The tech conference, which has grown from 400 to 20,000 attendees in four years, had seven 'stages', spanning digital marketing to sports and entertainment, along with a roster of high-profile speakers. These included Dropbox founder Drew Houston, actress Eva Longoria and and skateboarding legend Tony Hawk.

Bill Ready, chief executive of payments processor Braintree, which also operates the popular mobile wallet Venmo, spoke at the event. He said bitcoin could be one of several payment modes in a "multi-wallet world".

He told the audience:

"In this multi-wallet world we've run into ... you need to deliver [convenience to users] to a wallet ... Whether you're using PayPal for one-touch or Venmo for one-touch; Apple Pay or bitcoin."

Speaking to CoinDesk, Ready stressed that he saw bitcoin as "complementary" to mobile wallets and that it would co-exist with other payment methods including credit and debit cards.

Payment processor PayCash announced at the conference that it would allow merchants in Europe to take bitcoin payments, following a partnership with Kraken, an established exchange for euro-bitcoin trading.

Another European payments firm, Adyen, also told CoinDesk it was working on bitcoin integration, which could launch next year.

Looking outside of payments, the founder of digital signature company DocuSign, Tom Gonser, told CoinDesk his firm was experimenting with bitcoin and blockchain technologies in its research and development lab. Notably, DocuSign counts financial institutions like GE Capital and First American Bank among its customers.

Gonser pointed to bitcoin's decentralised nature as having the potential to change the way digital identities are secured in the future.

Bitcoin as the new gold

Yoni Assia, chief executive of Etoro, extolled bitcoin's worth as an asset class, calling it "digital gold". Etoro is a "social trading" platform, allowing users to trade bitcoin 'contracts for difference', a type of derivative.

Assia said: "Bitcoin is disrupting both technology and financial markets. It's the new global currency ... people refer to it as the TCP/IP of value."

He added:

"Bitcoin is digital gold. Gold was the technology to transfer value for the past 5,000 years. That was before technology was really invented. Bitcoin uses logic, the Internet and computer sciences to replicate that, over the Internet."
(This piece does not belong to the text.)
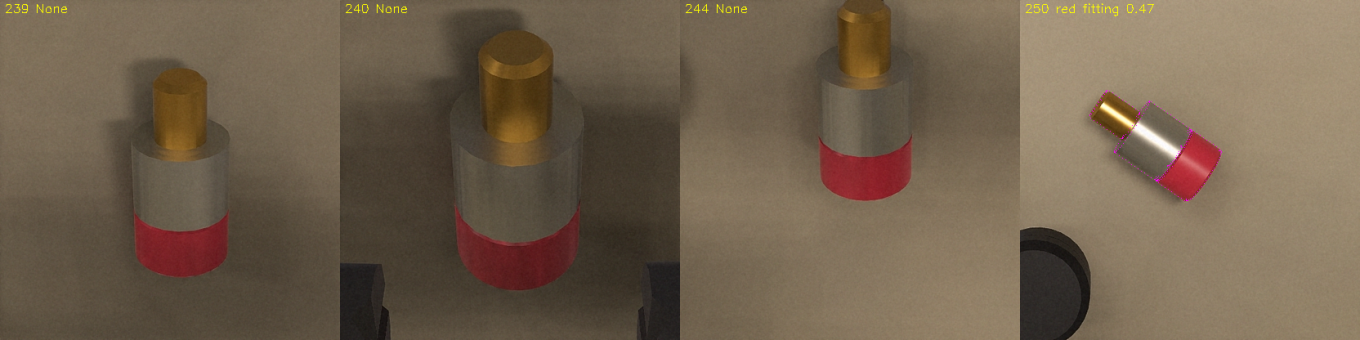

The Bitcoin Foundation's chief scientist Gavin Andresen took to the event's 'Centre Stage' today, speaking with the Wall Street Journal's Lisa Fleisher, about centralisation in bitcoin mining, regulation and the future of digital currency.

On the subject of regulation, he said: "Getting regulatory clarity is really important. In the last year, year and a half, we've seen more regulatory clarity. I think it's been incredibly positive for bitcoin, but now we need regulation that isn't going to kill innovation."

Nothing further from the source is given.